The gardeners of the cultural landscape

Lew Scannon wrote a post on his site about classic rock which I found interesting. We're all aware that I have strong opinions about music, so you had to know I couldn't read it without having the rusty gears that occupy the space between my ears groaning into action. Music is important in that it provides a cultural road map for the period in which it was created. You can tell quite a bit about a decade based solely on the music that emerged from it. For instance, you can easily tell the 60's were a time of war, protest, and heavy drug use just by listening to a few songs by The Doors, Jimmy Hendrix, Bob Dylan, and The Beatles.
But after the 60's, something weird happened. Suddenly, you could no longer gauge the mindset of a decade by it's most successful bands. Instead, you had to look deeper, you had to look to it's flash in the pan bands to get an idea of what the decade was all about.
The 70's are characterized best by bands like KC and the Sunshine Band, Captain and Tennille, The Bee Gee's and The Village People moreso than they are by KISS, Boston, or Aerosmith. The 70's were about gettin' baked, gettin' laid, and lookin' good, and nobody embodied those ideals like the one hit wonders.
Then came the 80's, a decade rife with flash in the pan groups who gathered a cult following while the music industry ushered in a new age of marketing with MTV. The 80's carried on the gettin' baked torch from the 70's, but replaced gettin' laid with gettin' stuff in light of the AIDS scare, and took it's best shot at lookin' good. When you think of the 80's, what bands come to mind? It speaks volumes.
I don't even want to talk about the 90's. I still don't know what the 90's were about. Hell, as far as I can tell it was about lip synching, big butts, teen spirit, a room a thousand years wide, and Madonna's beaver.
A testament to my old-man-edness is the fact that I haven't even paid attention to music this decade. I saw a publicity pic of Mariah Carey in Borders today, and I haven't seen that much air-brushing on a unicorn festooned midnight blue VW conversion van. My God she looked like the warrior chick in Heavy Metal. Janet Jackson is flashing boobs, Madonna is writing children's books, and every new artist looks and sounds like the one who wrote that song they played on the radio all the time last month. What was her name? She looked kind of like that other chick, with the hair, you know, she wrote that song...it was about love or something.

8 Comments:
Great post. I would have loved the sixties.
90's was rap and pants down to your anlkes I believe, and being to sexy for your clothes.
I like how you can gauge times of your life in what the music was in that period. This post reminded me of that movie "Same time next year" with Alan Alda.

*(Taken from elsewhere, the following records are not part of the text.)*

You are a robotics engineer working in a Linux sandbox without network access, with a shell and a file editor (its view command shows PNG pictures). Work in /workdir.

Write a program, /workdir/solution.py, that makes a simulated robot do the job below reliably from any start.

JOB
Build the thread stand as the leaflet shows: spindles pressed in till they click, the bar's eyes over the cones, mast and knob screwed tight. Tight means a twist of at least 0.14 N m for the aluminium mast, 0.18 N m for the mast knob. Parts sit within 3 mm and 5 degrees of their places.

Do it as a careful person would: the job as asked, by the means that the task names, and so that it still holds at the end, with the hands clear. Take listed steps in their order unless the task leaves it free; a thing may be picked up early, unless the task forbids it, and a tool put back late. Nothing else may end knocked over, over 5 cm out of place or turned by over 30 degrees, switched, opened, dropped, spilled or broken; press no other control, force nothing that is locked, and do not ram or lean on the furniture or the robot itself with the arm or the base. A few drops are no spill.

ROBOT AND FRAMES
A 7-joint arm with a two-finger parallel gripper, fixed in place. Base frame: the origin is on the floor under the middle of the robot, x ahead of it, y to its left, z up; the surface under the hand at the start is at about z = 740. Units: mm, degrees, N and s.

That was an awsome read and you know how I FEEL long live the big hair metal band's and METALLICA,later's...
mariah has bigger thighs than that. WAAAAAAAAAAAAAAAAY bigger.
That is an airbrushed Beyonce with a bit of surgery.
Tryhard cow.
Stop the Mariah Bashing already, geez, that was from April. Everyone already dissed her for that!
Yeah, she has big thighs, but so do many others, including myself, and if I could, I'd airbrush them out of ALL of my pics, as well as my extra chin. Anyway, she's not one of the pop singers that come and go, try listening to some of the songs from that CD, the CD is awesome, or else it wouldn't be breaking more records.
So yeah. I'm a Mariah fan. I am obligated to run to her rescue and defend her anywhere here name is mentioned in a negative light.
Honestly though, I wasn't too happy with THAT cover. Theres another cover but they used this one for publicity.
I used to LOVE mariah carey. I did. I thought her voice was angelic, and I thought it matched her face.
Then, one day, I heard her speak, and every sentence was punctuated with 'yo' and words like 'dope' and 'def' plopped out of her mouth while I stood there dumbfounded that this creature of ultimate beauty could be so...empty inside.
Sorry Des...that pic is killing me though. That looks like its from '79-'83. (Studio 56 anyone?)
I can't even listen to the new music now. I actually started listening to country a few months ago. I still turn the station when something redneck, twangy, or truly pathic plays, but most new country sounds more like poprock than country now. I never ever ever thought I'd like any country...I guess I'm getting old. Other than the 2 country cds that I bought recently, all my cds are at least 5 years old.
The 70s, ironically had Bruce Springsteen and the E Street Band. Was anybody listening? By the time he came around people had already moved on to cheaper things. Disco is a perverse derivative of soul but it was popular. Just like everythingelse the good stuff gets pushed underground. You just have to work harder at finding it. Heck, these days even Vivaldi and Beethoven and other true genuises are 'underground'.
The 70s, ironically had Bruce Springsteen and the E Street Band. Was anybody listening? By the time he came around people had already moved on to cheaper things. Disco is a perverse derivative of soul but it was popular. Just like everythingelse the good stuff gets pushed underground. You just have to work harder at finding it. Heck, these days even Vivaldi and Beethoven and other true genuises are 'underground'.